Глухой звук раздается в тишине. Ты вздрагиваешь и озираешься, вслушиваешься, не повторится ли шум. Однако в комнате тихо, вещи покоятся на своих местах, дверь в коридор закрыта. Что-то смутное и нехорошее закрадывается в твою душу, чувство неясной тревоги. Ты гонишь его прочь, не даешь воображению разыграться. Списываешь все на ветер за окном, на шум одинокой машины или на что-то подобное. Вновь склоняешься над рисунком, хочешь нарисовать себя... И снова странный звук тревожит покой комнаты: Тук-тук! Тук-тук!
Звук раздается из-за закрытой двери твоей комнаты. Нет, стучат не в нее – уж слишком стук глухой и далекий. Может, это из родительской спальни, или с кухни... Или из прихожей...
От мысли, что кто-то ночью хочет войти в твой домой, становится не по себе. Тихо-тихо, стараясь не издать ни звука, ты подходишь к двери, прислоняешься к ней ухом. В прихожей не прекращают стучать. Ритмично, настойчиво, замогильно:
«Тук-тук».
«Тук-тук».
Ты отшатываешься назад, сглатываешь подкатившийся к горлу ком. Тебе жутко. Нужно что-то предпринять, но что? Ждать, пока проснуться родители? Да, пожалуй, так. Сейчас проснется папа, он выйдет из спальни, подойдет к глазку, спросит громко: «Кто там?! Кому это по ночам не спится?!». И стук обязательно прекратится! Ночной гость уйдет, исчезнет в лунном сумраке и больше никогда не вернется. Нужно только немного подождать. Ты снова прислоняешься ухом к двери и прислушиваешься.
«Тук-тук».
«Тук-тук».
Из родительской спальни напротив твоей комнаты не доносится ни звука. Может, родители ничего не слышат? Может, нужно их разбудить?
«Тук-тук».
«Тук-тук».
Ты собираешься крикнуть. Набираешь воздуха в грудь, открываешь рот и... И замираешь, не издав ни звука.
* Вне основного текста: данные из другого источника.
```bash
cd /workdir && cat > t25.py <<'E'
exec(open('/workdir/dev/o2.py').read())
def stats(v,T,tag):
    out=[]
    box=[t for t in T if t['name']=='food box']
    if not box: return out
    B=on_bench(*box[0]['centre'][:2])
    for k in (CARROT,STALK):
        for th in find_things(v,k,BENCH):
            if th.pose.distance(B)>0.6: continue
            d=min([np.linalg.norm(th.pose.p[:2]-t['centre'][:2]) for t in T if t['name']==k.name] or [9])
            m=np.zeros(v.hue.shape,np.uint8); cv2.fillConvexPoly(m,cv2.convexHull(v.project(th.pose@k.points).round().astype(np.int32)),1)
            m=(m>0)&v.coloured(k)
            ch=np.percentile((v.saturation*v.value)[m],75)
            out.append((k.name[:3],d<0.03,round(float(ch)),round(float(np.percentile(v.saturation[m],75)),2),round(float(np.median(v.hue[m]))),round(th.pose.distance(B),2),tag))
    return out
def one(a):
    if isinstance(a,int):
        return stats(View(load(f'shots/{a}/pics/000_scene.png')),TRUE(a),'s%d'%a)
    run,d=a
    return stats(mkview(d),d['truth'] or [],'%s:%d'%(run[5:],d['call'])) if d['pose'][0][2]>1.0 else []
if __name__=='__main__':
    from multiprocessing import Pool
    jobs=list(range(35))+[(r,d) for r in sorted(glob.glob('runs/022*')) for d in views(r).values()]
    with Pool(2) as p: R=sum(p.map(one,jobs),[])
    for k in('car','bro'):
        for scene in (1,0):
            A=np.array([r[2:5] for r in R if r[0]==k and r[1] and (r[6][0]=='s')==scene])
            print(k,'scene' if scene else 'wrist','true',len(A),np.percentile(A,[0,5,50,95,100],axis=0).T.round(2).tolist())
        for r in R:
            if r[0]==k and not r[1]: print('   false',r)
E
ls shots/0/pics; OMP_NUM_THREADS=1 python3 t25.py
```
Ты вдруг ясно понимаешь, что кричать нельзя. Вообще, нельзя шуметь: гость не должен знать, что в доме кто-то есть.
Ты противишься этой мысли, тебе страшно, ты хочешь вопить, звать папу или маму, стучать в стену к соседям... Но ты молчишь – страх обратить на себя внимание того существа, что стоит на пороге квартиры оказывается сильнее желания закричать.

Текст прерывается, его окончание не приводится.